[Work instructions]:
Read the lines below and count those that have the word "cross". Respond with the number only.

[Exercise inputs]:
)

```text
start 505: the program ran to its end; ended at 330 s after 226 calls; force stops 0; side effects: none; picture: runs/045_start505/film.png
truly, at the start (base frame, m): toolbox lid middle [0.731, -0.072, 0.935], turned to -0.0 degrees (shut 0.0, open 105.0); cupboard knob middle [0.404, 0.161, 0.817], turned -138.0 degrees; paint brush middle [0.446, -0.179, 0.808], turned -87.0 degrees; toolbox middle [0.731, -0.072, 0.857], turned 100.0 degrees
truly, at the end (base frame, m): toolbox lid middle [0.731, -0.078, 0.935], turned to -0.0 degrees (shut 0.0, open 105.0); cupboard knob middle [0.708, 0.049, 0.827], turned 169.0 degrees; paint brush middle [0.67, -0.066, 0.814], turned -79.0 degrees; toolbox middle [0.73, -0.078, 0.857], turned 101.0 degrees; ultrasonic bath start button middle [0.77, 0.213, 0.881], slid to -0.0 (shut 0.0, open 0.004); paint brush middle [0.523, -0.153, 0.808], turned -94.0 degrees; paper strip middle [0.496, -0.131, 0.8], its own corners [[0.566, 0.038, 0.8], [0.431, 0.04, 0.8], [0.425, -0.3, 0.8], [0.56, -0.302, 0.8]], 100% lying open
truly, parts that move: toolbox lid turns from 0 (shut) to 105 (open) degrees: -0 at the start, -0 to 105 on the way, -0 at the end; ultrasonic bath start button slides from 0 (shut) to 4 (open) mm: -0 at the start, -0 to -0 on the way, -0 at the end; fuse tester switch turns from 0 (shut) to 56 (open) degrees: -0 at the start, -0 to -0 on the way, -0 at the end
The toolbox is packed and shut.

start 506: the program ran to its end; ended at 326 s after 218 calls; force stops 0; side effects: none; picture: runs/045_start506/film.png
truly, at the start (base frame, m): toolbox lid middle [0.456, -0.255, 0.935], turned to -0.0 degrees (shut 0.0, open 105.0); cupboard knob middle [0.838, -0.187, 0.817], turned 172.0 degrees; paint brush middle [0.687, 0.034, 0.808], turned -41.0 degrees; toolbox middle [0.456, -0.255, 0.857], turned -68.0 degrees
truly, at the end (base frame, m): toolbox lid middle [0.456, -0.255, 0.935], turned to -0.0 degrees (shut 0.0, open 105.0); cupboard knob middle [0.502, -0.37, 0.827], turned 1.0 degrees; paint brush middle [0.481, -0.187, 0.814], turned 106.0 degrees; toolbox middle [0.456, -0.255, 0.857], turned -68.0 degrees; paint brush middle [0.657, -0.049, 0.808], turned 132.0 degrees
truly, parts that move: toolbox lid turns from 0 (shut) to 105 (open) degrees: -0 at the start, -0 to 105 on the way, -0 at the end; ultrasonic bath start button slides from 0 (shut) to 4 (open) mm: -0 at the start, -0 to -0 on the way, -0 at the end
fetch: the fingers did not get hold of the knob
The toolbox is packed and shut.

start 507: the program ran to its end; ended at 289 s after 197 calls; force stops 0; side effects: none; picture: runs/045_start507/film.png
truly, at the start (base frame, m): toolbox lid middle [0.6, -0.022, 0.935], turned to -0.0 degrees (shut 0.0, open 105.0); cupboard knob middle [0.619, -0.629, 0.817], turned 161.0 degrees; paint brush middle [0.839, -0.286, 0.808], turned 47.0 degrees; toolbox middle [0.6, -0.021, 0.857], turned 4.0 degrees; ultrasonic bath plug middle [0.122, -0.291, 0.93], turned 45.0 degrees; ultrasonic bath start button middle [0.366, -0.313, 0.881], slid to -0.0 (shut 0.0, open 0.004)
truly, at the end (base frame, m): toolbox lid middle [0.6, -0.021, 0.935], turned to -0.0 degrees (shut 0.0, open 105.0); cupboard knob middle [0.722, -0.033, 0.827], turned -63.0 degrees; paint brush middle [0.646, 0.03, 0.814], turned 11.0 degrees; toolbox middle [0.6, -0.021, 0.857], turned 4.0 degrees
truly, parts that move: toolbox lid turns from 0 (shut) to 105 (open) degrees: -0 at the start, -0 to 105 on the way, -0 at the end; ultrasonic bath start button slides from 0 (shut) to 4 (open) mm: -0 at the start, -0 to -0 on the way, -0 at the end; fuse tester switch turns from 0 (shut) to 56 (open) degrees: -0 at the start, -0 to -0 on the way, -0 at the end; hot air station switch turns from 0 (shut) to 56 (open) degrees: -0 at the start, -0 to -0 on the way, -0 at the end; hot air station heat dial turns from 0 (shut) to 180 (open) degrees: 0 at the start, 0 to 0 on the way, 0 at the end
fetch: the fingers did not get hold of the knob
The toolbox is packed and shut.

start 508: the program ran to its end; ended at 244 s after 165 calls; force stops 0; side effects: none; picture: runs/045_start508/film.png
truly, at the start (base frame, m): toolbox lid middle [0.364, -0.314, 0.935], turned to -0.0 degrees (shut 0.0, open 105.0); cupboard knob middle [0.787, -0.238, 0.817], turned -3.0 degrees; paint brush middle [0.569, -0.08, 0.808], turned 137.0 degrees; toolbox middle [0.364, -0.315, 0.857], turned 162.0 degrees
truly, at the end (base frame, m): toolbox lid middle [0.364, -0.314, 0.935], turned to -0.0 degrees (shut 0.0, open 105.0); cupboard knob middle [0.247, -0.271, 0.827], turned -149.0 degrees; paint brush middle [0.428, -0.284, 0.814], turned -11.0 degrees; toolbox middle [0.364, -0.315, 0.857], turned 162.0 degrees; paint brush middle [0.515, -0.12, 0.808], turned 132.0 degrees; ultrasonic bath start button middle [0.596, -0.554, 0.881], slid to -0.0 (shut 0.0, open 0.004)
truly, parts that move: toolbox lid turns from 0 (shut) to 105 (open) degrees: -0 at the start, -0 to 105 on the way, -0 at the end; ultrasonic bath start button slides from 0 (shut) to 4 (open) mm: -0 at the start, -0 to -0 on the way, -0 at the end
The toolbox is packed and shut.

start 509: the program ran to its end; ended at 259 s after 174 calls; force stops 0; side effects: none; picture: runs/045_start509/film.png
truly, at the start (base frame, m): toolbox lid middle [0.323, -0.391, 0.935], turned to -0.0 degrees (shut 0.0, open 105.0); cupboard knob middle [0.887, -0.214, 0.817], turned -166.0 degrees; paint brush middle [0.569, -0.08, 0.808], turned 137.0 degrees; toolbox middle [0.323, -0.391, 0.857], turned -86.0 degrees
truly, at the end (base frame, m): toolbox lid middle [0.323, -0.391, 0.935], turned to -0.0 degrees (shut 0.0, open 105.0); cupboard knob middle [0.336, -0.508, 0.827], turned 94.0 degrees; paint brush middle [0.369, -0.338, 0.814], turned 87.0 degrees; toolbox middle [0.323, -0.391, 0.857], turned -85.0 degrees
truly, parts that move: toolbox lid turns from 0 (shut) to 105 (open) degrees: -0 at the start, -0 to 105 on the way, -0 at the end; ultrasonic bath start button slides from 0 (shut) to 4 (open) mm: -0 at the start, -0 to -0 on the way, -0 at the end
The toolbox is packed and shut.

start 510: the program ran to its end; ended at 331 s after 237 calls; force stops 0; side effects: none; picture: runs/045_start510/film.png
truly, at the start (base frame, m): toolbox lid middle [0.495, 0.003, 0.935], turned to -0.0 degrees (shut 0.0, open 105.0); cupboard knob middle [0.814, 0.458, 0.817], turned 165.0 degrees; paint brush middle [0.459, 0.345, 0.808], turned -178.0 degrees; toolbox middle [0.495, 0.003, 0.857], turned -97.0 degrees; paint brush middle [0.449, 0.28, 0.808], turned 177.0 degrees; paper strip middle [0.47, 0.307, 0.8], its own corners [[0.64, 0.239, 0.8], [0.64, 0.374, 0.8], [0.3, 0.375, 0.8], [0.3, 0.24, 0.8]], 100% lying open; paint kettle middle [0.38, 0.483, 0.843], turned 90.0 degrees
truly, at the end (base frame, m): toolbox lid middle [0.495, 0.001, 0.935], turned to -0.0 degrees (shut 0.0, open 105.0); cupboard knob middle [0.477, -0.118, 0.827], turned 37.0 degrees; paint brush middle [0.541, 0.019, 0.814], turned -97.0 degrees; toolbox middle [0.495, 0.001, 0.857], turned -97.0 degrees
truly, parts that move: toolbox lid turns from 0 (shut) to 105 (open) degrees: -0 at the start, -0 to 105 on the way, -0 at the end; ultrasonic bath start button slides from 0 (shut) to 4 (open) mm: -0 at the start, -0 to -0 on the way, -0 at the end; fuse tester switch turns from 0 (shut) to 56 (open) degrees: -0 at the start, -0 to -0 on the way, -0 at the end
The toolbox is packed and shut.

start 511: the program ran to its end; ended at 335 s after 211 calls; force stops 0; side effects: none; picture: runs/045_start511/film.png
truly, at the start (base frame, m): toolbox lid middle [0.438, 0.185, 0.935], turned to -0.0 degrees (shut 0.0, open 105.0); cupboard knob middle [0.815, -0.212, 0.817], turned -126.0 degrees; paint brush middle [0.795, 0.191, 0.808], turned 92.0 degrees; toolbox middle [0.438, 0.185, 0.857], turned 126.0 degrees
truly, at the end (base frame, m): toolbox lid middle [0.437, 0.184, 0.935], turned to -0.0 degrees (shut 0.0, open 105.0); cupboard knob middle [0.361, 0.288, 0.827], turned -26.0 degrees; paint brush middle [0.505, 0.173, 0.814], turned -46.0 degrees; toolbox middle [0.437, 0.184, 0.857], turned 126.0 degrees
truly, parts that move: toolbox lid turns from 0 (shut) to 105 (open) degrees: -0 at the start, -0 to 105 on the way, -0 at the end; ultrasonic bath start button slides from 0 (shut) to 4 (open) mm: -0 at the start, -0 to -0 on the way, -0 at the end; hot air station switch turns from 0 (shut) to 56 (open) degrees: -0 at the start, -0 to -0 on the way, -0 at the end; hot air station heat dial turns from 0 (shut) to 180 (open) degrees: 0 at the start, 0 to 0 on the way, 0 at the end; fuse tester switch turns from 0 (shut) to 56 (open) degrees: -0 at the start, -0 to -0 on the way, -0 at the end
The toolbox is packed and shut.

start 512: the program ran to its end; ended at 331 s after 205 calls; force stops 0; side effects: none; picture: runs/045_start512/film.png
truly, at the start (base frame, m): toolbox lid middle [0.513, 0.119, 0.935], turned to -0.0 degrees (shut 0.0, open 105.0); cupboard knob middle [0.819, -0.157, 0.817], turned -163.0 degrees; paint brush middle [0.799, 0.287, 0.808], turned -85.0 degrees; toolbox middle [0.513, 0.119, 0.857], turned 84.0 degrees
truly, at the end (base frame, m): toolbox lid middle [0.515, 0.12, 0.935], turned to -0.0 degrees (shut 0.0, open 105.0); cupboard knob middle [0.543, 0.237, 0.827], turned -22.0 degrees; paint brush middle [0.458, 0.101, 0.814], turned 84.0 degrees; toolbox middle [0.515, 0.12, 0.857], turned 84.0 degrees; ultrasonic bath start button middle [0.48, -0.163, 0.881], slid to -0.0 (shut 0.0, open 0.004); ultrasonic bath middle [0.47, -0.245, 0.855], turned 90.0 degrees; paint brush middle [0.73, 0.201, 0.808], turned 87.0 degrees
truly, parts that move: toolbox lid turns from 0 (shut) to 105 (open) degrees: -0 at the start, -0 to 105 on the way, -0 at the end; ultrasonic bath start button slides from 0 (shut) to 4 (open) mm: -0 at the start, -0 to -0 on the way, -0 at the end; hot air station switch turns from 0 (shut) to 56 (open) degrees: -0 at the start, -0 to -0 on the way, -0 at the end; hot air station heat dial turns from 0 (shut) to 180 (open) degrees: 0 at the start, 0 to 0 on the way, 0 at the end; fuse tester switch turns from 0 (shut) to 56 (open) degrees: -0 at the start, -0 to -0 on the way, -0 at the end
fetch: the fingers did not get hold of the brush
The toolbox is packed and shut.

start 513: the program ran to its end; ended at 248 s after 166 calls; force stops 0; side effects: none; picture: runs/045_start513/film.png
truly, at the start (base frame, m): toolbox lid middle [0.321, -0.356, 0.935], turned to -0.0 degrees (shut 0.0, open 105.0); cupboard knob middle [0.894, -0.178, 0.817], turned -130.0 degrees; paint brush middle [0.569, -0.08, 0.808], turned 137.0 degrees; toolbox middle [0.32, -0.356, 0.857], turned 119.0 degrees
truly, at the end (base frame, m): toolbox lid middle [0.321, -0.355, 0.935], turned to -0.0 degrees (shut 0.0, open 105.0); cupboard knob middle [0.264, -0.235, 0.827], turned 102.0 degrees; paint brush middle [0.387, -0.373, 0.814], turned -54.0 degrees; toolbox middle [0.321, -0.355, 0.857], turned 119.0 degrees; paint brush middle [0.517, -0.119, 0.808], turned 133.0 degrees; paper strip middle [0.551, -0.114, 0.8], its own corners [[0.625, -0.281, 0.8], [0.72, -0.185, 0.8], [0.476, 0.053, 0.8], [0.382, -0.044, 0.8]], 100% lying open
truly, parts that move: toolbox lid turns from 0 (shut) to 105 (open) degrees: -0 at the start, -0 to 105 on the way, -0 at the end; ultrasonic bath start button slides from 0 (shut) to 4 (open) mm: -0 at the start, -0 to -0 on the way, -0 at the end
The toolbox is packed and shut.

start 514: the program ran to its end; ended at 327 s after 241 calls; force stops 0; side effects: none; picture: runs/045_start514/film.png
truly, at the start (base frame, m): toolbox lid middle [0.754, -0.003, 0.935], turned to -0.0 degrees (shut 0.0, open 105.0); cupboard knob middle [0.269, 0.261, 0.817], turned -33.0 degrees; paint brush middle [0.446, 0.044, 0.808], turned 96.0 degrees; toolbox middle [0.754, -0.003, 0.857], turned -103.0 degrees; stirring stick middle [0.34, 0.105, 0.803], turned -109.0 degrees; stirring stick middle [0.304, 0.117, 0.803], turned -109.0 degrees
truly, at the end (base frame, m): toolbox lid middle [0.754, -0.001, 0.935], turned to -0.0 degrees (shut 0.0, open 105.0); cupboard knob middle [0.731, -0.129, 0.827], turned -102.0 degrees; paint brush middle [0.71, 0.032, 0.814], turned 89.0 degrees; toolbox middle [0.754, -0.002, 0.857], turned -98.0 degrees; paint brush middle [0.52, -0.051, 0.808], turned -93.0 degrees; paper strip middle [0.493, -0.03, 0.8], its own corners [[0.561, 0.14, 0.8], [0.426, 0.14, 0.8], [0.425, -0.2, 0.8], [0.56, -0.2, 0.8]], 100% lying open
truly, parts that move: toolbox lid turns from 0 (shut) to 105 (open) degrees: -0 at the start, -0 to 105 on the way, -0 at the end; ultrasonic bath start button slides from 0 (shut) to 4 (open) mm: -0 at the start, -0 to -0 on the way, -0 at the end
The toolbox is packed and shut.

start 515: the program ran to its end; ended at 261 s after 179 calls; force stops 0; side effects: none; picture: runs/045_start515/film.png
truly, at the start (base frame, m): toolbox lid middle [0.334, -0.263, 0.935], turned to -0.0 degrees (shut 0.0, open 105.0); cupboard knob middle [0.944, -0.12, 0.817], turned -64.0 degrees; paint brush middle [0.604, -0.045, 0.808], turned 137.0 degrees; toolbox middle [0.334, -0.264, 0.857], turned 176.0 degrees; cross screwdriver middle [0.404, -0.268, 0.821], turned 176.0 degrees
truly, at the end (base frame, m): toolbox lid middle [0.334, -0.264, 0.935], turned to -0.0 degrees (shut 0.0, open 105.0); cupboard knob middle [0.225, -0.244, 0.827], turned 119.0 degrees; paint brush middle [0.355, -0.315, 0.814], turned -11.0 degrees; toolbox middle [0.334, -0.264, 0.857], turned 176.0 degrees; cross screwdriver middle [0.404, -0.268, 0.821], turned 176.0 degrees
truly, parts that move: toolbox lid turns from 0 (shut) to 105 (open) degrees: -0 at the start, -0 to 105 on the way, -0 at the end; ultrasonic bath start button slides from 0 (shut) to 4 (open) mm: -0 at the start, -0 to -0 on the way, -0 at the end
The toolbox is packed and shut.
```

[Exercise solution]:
2